Donald Trump Fights?

From the Boiling Frogs on The Dispatch

The sharpest criticism of Friday’s newsletter, in-house and among the wider readership, was that it was thick with emotional appeals for preferring Joe Biden to Donald Trump but thin on policy arguments for doing so.

It’s fine to say that conservatives should support Biden as revenge on MAGA for spoiling their party, one of our editors pointed out to me, but that’s not the way most Americans approach voting. And realistically, anyone who’s considering supporting Trump in the year of our Lord 2024 won’t be swayed by yet another tut-tutting about how disgraceful he is.

If you weren’t put off by one of his impeachments, indictments, or coup plots when they happened, you won’t be put off now. Assuming you’re even aware of them.

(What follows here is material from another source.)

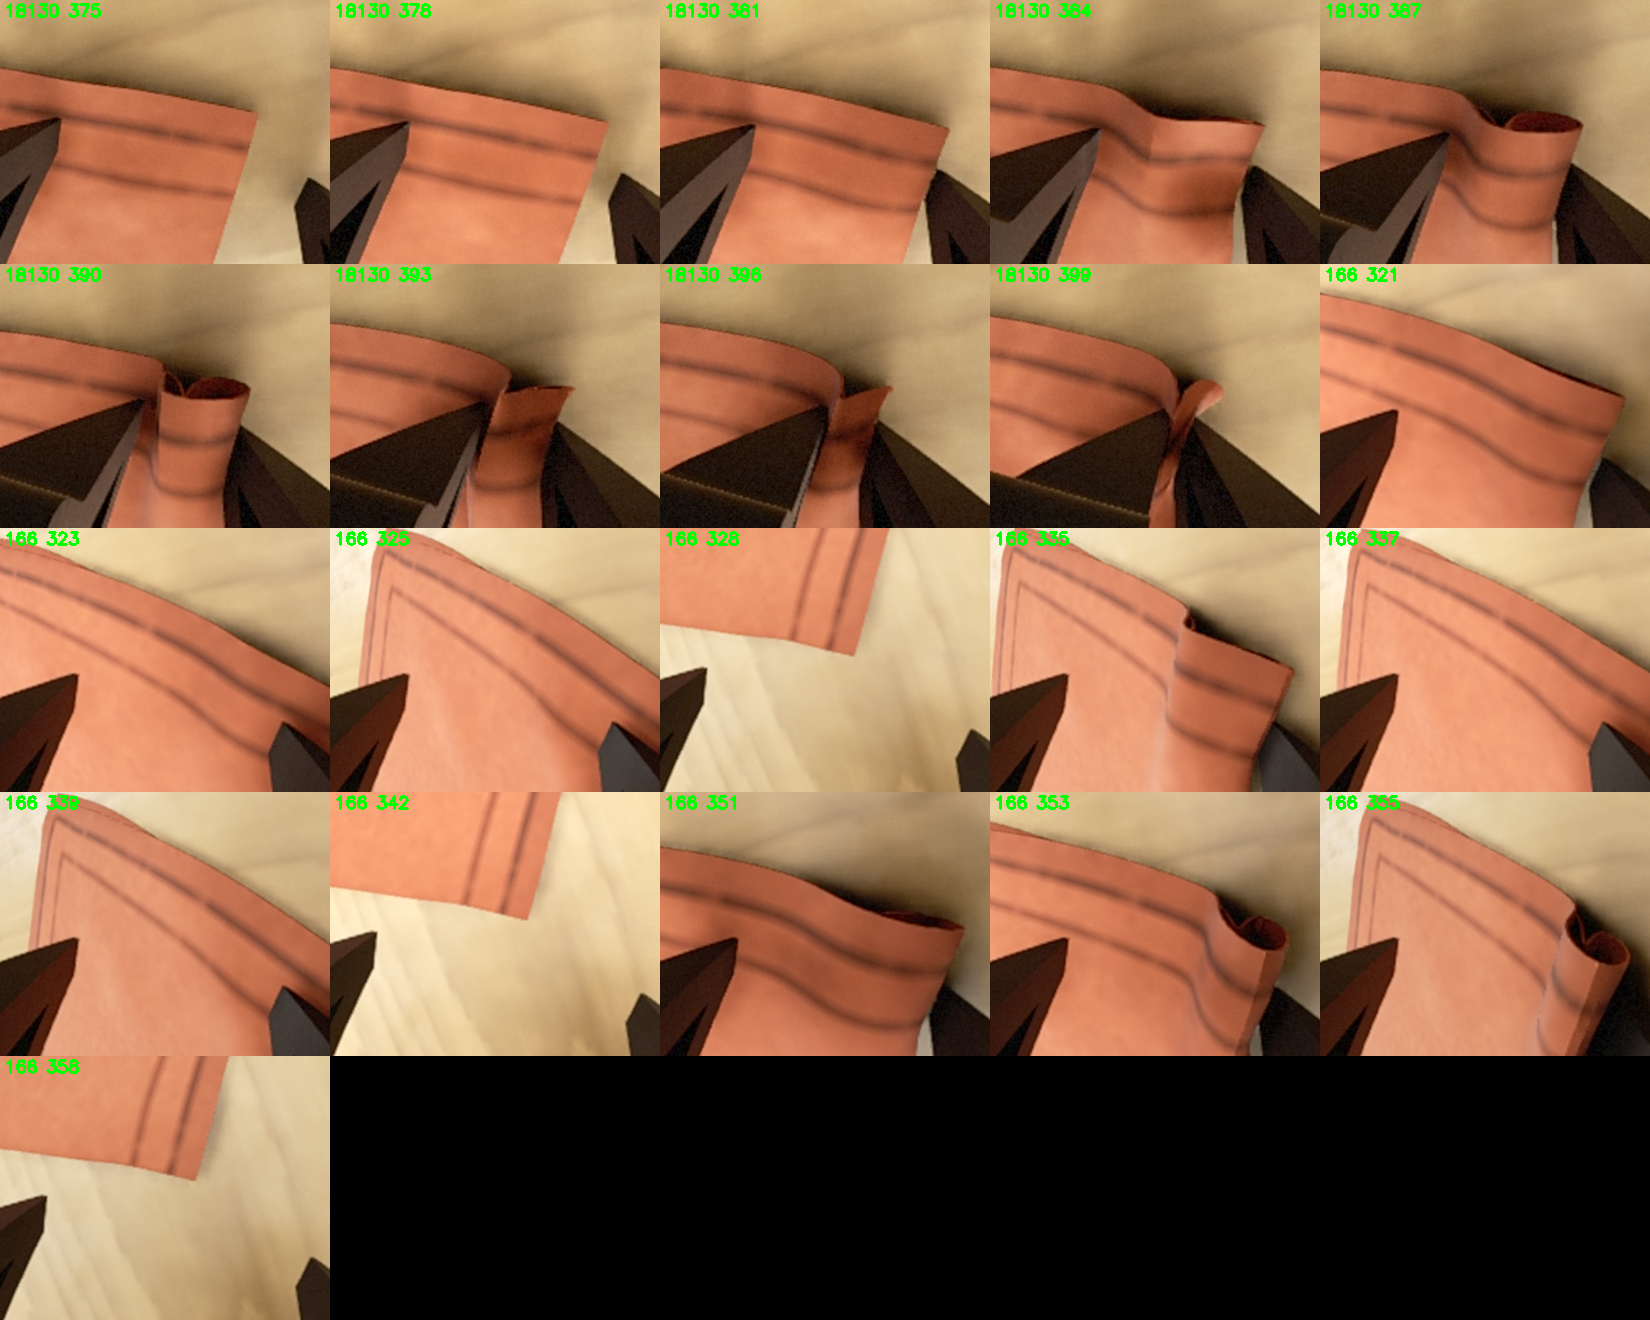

To get conservatives motivated to vote for Biden, there needs to be a conservative policy case for the Democrat. We’ve reached the stage of American decline in which smashing the constitutional order is just another issue in the upcoming election, something to be weighed alongside the candidates’ respective positions on taxes, say. “Nikki Haley Republicans” want to hear why a second Biden presidency would more closely resemble a Haley presidency than a second Trump presidency would.

And no, the fact that neither Biden nor Haley would attempt an autogolpe isn’t enough, I’m afraid.

Our friend David French took a stab at the conservative case for Biden in his latest column at the New York Times, which you should read in full. Some of his reasons are persuasive, even obvious. If you’ve followed the congressional debate over Ukraine, you know that Democrats are already more simpatico with the Reaganite view on containing Russia than Trump’s party is. And only a fool would view Trump’s GOP as clearly superior to the other party on federal spending after he ran gigantic deficits as president even before COVID arrived.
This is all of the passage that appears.